By DAVID RAINER, Alabama Department of Conservation and Natural Resources
The contribution Ericha Shelton-Nix continues to make to Alabama’s nongame wildlife populations has been recognized for the second year in a row by the U.S. Fish and Wildlife Service (USFWS).
Nix, a biologist with the Alabama Department of Conservation and Natural Resources’ (ADCNR) Wildlife and Freshwater Fisheries (WFF) Division, was among the recipients in the Southeast Region to receive the 2021-2022 Regional Director’s Honor Award for Private Landowners (Group). The award announcement reads: “Southeast Forest Landowner Conservation partner awards acknowledge your significant contribution and willingness to work with the Service toward the conservation of natural resources in the Southeast.”
Nix received the same recognition for 2020-2021 for her work with Alabama’s unique Red Hills Salamander and its habitat in Monroe County. She was part of the team that helped with the land acquisition that became the Red Hills Wildlife Management Area.
This year’s award was for her work with gopher tortoise research and conservation in southeast Alabama, which included starting the Alabama Tortoise Alliance (ALTA), a partnership with private landowners, state and federal agencies, local governments, organizations and businesses to manage and conserve gopher tortoise populations and habitat. Other members of the ALTA group were recognized by USFWS, including Ray Metzler with the Alabama Forestry Commission.
“I started the Alabama Tortoise Alliance, and we met every six months,” Nix said. “We had 30 to 50 people coming together from across the state to collaborate for gopher tortoise conservation. The initiative was that everybody was doing something, but nobody knew what the other person was doing for gopher tortoises. So, the whole point was to collaborate and compile information that was considered as good science and then submit that information to the U.S. Fish and Wildlife Service, so it could be used in the listings decisions.”
Chuck Sykes, WFF Director, applauded the recognition Nix received from the USFWS.
“Ericha is a leader in gopher tortoise advocacy for our agency,” Sykes said. “Her work with our federal partners, nongovernmental organizations, private landowners as well as industry sets a shining example of how collaboration moves the needle in wildlife and ecosystem conservation.”
The gopher tortoise is considered a keystone species, impacting about 365 species of amphibians, reptiles, birds, mammals and invertebrates in the sandy-soil habitat across their southeastern range. In August 2022, juvenile gopher tortoises were released in Geneva State Forest Wildlife Management Area (WMA) in Covington County to facilitate research on the animals’ range and movement patterns. Transmitters were attached to numerous tortoises, and the telemetry work to track those animals started on June 1. Jeff Goessling, an assistant professor at Eckerd College in St. Petersburg, Florida, and his students will conduct the telemetry research.

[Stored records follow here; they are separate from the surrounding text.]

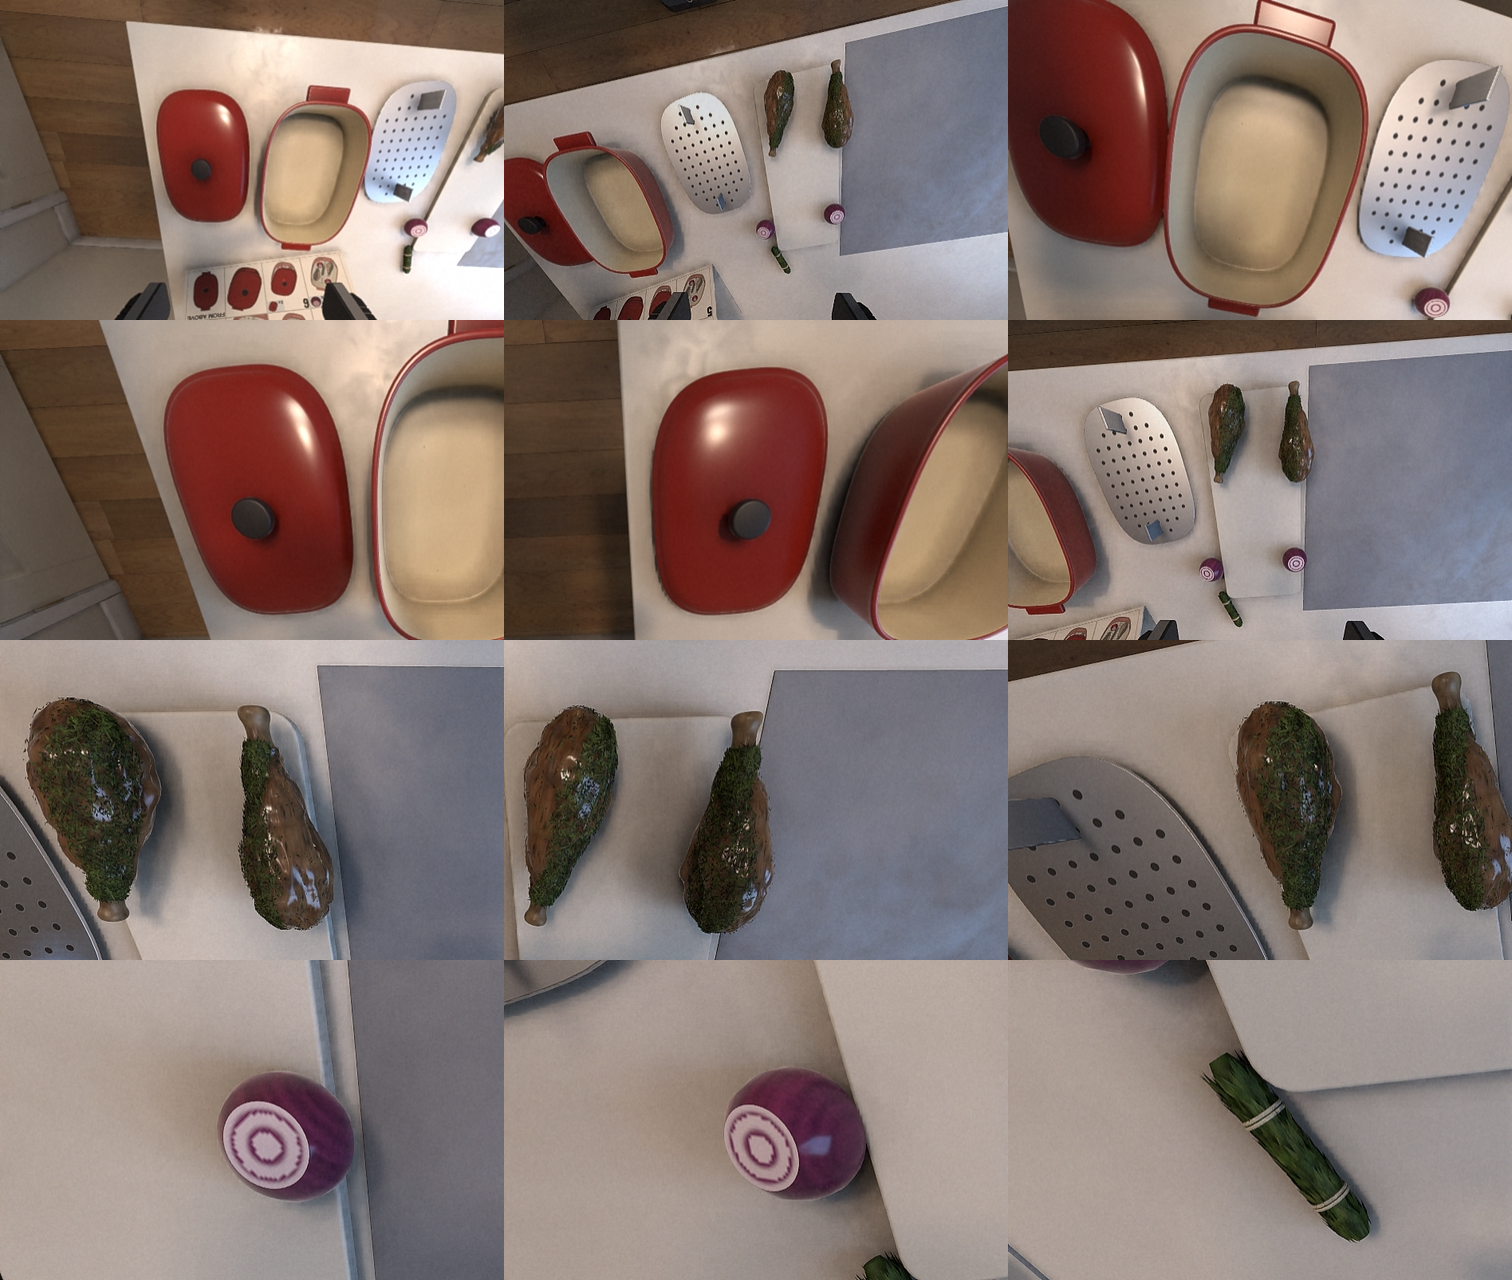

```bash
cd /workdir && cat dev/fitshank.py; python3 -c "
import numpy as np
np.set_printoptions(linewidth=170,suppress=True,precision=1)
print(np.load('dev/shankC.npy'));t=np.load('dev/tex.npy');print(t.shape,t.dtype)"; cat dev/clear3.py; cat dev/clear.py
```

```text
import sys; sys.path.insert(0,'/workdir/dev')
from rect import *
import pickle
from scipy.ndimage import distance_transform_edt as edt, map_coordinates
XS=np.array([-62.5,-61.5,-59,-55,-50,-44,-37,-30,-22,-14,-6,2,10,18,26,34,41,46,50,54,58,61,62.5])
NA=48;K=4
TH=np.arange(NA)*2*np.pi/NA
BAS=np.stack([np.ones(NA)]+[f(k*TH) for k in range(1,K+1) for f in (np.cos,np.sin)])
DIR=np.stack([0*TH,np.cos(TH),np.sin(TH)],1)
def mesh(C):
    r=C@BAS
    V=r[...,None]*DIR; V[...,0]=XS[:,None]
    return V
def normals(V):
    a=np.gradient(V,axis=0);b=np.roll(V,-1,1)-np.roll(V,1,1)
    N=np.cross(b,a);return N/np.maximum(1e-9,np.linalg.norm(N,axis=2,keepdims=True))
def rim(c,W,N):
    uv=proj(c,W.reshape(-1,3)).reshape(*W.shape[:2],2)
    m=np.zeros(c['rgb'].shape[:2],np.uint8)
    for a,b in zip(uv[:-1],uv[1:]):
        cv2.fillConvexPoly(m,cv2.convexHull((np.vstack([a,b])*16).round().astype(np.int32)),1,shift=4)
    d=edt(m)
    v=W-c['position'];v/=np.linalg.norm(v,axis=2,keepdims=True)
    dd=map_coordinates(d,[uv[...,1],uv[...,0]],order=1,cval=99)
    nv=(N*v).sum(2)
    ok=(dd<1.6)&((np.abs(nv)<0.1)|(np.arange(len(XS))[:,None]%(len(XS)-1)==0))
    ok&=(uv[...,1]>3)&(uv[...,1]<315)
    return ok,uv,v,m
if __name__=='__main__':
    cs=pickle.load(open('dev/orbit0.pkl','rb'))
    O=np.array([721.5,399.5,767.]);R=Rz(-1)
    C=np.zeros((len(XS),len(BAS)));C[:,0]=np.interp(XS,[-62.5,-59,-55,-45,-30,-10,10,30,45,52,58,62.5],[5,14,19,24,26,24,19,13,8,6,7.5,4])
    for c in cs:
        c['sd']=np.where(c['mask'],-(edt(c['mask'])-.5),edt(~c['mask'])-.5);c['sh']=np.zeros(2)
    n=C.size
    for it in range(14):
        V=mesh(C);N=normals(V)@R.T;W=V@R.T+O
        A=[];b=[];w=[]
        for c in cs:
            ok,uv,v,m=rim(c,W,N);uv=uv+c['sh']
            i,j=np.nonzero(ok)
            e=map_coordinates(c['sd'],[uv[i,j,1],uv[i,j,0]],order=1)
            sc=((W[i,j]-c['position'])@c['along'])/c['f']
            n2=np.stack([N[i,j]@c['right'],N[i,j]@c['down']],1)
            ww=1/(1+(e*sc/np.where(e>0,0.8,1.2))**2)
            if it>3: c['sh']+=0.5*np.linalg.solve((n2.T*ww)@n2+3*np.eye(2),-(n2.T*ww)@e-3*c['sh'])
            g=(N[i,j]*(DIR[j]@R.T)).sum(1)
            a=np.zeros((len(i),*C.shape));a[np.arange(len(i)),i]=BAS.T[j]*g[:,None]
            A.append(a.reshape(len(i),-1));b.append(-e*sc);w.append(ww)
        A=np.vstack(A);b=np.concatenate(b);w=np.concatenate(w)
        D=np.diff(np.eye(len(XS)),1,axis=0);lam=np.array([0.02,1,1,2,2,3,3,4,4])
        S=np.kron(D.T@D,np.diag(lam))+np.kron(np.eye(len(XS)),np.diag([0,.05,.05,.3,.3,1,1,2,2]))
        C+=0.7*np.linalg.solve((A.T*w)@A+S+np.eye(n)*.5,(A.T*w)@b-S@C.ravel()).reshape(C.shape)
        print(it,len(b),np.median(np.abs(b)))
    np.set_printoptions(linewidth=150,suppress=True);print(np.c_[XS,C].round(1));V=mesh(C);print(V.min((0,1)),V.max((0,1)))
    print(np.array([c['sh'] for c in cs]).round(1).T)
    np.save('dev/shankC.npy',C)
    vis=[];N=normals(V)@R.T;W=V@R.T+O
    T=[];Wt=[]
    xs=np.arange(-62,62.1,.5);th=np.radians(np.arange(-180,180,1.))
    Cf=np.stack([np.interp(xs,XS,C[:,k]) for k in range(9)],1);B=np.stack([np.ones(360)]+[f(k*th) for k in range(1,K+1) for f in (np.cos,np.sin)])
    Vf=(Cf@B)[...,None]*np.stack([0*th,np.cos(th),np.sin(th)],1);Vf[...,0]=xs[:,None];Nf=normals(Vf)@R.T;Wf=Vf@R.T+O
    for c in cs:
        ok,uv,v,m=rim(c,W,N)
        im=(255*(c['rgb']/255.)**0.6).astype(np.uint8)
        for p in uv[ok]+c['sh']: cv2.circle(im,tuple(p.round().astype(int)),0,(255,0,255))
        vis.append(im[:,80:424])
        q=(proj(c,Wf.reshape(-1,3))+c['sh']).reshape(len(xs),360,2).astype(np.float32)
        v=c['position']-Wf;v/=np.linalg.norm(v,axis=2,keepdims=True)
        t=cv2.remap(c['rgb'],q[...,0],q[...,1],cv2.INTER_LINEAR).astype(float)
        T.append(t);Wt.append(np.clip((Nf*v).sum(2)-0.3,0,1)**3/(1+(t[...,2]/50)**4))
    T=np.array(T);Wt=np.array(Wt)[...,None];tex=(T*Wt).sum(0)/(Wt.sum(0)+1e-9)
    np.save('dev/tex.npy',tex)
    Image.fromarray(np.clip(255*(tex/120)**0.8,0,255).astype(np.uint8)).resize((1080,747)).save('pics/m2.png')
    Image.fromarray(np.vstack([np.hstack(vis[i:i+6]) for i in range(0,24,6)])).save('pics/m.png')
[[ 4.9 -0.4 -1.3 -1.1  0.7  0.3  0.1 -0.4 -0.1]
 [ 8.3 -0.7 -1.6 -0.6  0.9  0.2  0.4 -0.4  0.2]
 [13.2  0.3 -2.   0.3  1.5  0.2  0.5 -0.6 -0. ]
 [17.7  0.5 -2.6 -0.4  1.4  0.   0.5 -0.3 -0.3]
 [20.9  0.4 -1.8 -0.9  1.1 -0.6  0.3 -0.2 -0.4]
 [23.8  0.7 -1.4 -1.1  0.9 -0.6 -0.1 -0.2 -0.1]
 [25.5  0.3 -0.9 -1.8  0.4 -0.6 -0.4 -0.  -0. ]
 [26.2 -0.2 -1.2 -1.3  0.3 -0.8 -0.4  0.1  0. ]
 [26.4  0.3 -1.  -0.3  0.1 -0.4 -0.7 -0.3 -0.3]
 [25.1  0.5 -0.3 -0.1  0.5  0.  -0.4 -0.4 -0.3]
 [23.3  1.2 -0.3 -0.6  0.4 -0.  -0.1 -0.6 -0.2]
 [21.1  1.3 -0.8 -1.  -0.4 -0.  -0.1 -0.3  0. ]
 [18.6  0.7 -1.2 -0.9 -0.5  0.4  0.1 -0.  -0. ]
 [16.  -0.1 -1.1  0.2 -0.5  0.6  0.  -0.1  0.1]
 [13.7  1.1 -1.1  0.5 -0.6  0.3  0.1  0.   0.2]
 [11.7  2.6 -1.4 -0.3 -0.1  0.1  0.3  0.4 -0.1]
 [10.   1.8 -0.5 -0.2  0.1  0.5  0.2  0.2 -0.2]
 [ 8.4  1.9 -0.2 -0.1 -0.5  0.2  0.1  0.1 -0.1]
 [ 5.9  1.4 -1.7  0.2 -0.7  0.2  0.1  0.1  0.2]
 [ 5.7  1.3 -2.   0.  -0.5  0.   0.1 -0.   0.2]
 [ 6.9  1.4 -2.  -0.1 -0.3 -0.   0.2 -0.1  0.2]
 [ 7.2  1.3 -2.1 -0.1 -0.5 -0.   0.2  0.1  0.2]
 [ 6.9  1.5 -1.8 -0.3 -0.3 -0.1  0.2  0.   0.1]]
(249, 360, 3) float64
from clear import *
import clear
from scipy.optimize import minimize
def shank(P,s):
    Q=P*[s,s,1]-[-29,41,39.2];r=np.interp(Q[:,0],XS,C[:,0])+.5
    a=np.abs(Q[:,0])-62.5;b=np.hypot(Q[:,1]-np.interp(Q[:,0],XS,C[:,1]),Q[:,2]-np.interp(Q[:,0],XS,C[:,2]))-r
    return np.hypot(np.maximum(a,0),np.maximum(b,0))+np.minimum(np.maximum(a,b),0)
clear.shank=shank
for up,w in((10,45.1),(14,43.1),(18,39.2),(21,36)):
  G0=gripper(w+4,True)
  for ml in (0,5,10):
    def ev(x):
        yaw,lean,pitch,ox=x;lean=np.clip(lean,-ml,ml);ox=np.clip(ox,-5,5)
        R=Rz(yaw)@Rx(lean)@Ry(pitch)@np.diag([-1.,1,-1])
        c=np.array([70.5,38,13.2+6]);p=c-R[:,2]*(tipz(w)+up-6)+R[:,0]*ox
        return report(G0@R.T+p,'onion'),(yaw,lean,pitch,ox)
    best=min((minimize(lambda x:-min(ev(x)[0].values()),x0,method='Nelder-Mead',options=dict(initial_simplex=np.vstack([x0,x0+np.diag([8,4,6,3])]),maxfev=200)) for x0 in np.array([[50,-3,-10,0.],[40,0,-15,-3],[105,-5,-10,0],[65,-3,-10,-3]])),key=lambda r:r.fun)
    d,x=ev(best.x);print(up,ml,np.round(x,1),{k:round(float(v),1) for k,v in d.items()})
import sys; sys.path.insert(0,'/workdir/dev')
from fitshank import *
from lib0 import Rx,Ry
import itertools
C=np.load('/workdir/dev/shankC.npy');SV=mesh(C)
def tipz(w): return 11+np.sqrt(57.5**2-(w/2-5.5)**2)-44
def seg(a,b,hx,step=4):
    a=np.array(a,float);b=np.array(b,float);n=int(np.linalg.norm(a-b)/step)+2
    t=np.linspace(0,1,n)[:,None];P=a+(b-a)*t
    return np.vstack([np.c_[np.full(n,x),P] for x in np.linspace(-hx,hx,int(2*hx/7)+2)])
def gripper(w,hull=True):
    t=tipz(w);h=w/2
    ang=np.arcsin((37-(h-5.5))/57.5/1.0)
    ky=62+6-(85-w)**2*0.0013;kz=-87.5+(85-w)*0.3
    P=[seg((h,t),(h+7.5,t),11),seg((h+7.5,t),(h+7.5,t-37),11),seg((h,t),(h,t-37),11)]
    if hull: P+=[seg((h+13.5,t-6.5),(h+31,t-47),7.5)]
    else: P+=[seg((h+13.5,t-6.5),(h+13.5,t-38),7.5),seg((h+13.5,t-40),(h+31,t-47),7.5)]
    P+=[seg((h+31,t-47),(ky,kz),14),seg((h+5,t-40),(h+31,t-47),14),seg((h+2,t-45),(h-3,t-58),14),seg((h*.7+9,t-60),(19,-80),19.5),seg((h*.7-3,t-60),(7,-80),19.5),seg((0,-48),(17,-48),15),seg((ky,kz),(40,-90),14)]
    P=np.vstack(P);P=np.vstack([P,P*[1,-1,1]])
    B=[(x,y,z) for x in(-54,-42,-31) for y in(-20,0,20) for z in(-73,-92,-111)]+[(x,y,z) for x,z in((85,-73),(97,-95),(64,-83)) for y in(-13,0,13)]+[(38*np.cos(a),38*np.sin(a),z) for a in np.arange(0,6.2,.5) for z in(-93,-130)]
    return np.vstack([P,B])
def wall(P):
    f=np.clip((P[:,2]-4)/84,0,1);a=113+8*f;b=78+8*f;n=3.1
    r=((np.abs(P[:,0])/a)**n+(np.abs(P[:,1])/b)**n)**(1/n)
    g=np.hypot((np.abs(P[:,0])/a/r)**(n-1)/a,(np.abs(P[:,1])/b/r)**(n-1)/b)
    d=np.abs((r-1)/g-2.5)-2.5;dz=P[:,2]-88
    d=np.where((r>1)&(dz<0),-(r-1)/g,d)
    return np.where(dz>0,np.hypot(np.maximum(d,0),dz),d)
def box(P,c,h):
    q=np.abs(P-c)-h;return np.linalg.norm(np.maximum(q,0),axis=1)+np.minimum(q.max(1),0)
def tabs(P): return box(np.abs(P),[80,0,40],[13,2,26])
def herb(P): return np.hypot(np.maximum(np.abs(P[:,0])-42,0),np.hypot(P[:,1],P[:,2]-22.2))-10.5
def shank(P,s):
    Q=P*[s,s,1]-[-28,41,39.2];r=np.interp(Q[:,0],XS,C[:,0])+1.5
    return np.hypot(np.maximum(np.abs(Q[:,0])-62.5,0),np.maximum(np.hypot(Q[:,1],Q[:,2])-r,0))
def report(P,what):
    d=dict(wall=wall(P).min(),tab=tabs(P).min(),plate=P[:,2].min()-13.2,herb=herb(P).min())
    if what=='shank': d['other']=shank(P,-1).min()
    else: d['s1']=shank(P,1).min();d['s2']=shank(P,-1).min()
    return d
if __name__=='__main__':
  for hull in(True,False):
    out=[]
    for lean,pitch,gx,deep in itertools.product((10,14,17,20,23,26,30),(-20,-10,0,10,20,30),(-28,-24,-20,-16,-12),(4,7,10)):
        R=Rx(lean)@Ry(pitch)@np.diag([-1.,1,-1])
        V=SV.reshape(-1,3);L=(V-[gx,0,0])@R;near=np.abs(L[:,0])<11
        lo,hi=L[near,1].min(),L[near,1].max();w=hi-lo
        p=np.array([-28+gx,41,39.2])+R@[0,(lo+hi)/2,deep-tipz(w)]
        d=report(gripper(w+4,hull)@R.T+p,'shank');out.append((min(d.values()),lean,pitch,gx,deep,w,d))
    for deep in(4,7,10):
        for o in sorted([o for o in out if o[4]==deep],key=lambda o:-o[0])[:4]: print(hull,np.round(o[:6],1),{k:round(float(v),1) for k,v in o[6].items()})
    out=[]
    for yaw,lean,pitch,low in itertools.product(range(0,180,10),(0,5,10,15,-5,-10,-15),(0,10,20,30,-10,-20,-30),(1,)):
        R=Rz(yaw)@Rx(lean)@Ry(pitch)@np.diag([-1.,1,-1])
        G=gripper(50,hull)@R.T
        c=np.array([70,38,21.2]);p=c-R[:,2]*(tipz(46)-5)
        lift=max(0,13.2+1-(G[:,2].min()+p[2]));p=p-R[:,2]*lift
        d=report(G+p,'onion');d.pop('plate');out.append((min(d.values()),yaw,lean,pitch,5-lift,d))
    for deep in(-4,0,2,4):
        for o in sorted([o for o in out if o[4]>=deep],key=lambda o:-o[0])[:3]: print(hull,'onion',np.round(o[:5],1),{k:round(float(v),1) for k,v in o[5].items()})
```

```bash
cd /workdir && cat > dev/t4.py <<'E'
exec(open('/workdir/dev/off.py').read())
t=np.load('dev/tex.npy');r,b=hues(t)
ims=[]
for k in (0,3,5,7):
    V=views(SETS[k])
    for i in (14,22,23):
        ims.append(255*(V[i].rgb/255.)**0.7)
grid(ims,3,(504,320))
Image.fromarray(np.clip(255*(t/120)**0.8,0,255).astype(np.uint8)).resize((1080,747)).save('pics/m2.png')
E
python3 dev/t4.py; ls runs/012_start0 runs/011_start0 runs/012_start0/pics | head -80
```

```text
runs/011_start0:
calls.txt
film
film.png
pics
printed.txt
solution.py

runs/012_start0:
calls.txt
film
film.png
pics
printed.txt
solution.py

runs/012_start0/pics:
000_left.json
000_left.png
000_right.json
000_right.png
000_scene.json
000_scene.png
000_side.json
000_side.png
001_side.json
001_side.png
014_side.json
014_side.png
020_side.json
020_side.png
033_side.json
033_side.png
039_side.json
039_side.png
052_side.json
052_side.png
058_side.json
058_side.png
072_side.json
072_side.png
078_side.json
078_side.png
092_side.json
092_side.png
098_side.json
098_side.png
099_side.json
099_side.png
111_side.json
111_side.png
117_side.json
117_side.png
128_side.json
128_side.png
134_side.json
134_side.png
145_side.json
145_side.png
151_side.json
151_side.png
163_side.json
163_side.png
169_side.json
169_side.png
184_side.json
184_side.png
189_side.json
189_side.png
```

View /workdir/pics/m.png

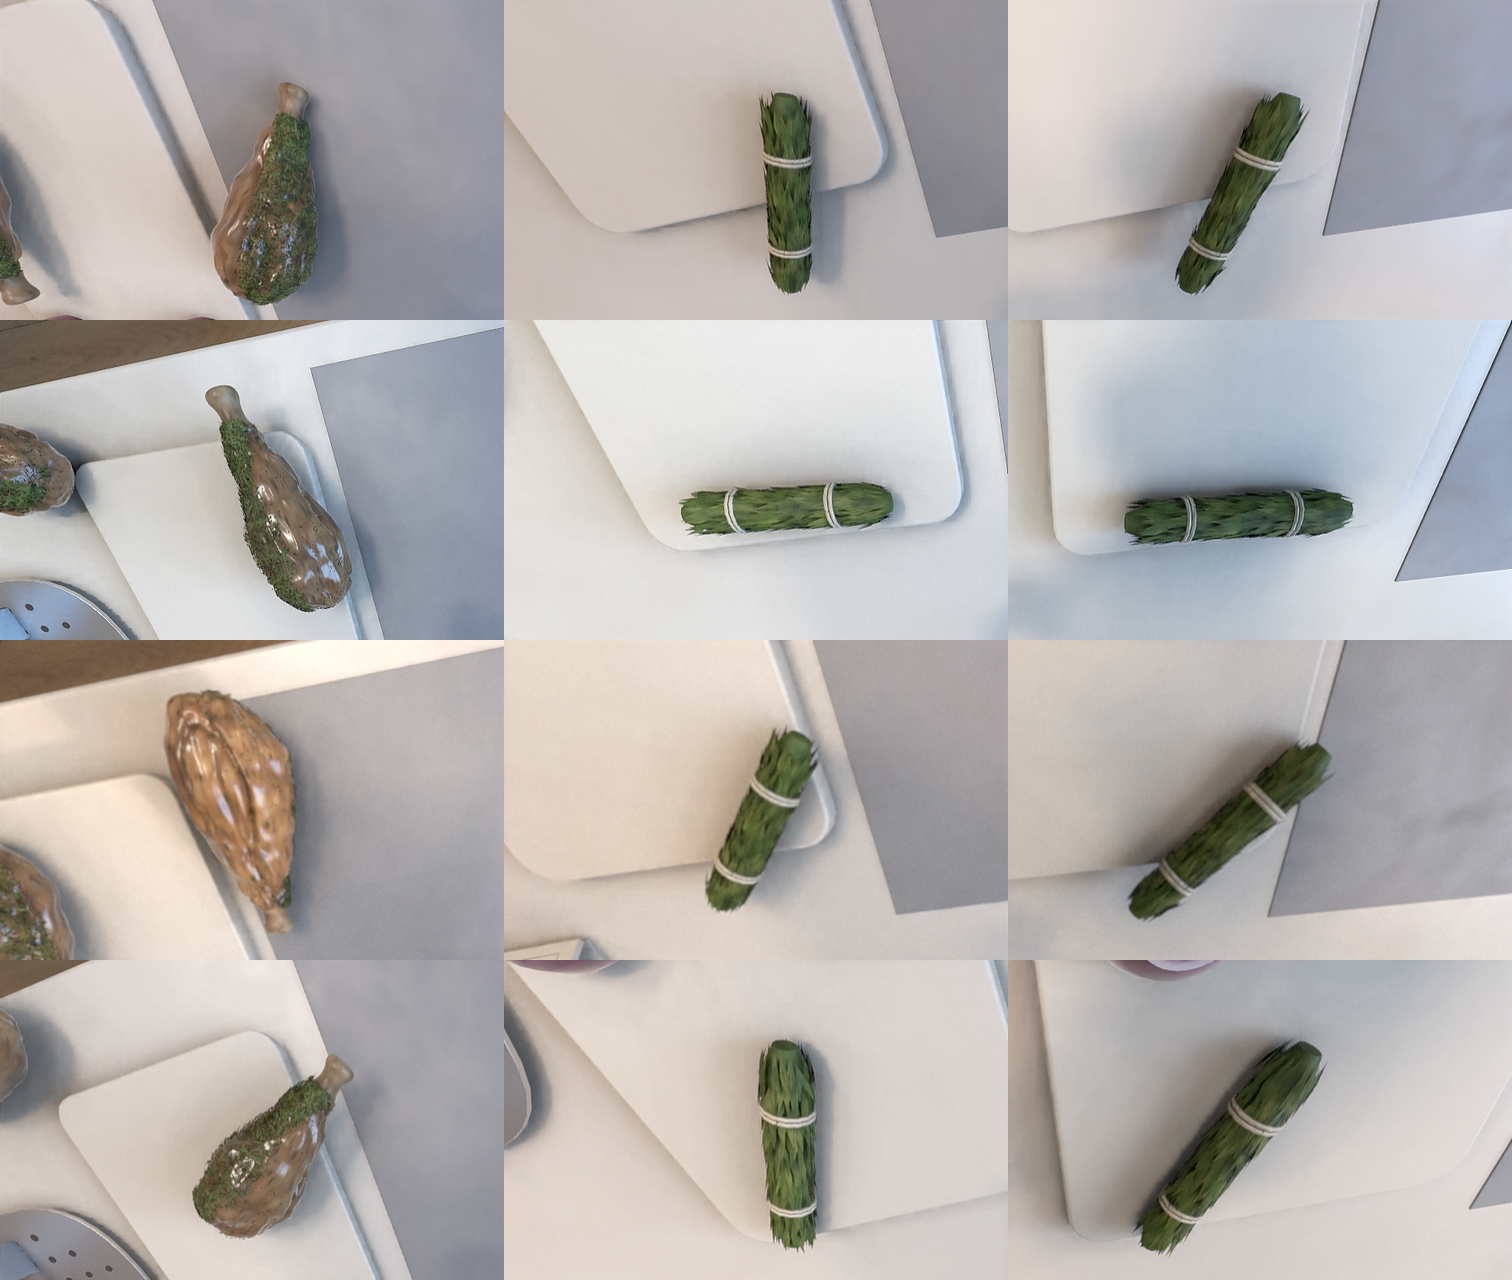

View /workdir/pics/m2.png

“We’re ready to see where those tortoises dispersed,” Nix said. “We have 90 tortoises with transmitters, both head-starts (hatchling tortoises reared in captivity to maximize growth rates) and adults. The larger pen has been removed, and we want to see if the animals are staying there or if they’re dispersing farther out. We consolidated those tortoises in the 40-acre pen to create a population that would be on a trajectory to become viable in the future, that would have sufficient density to propagate.
“We fenced that area in Geneva WMA to hopefully create site fidelity. Otherwise, they just want to return to where they came from. Now that we have taken down the fence, we’re going to see if they are going to stay put or if they’re going to move.”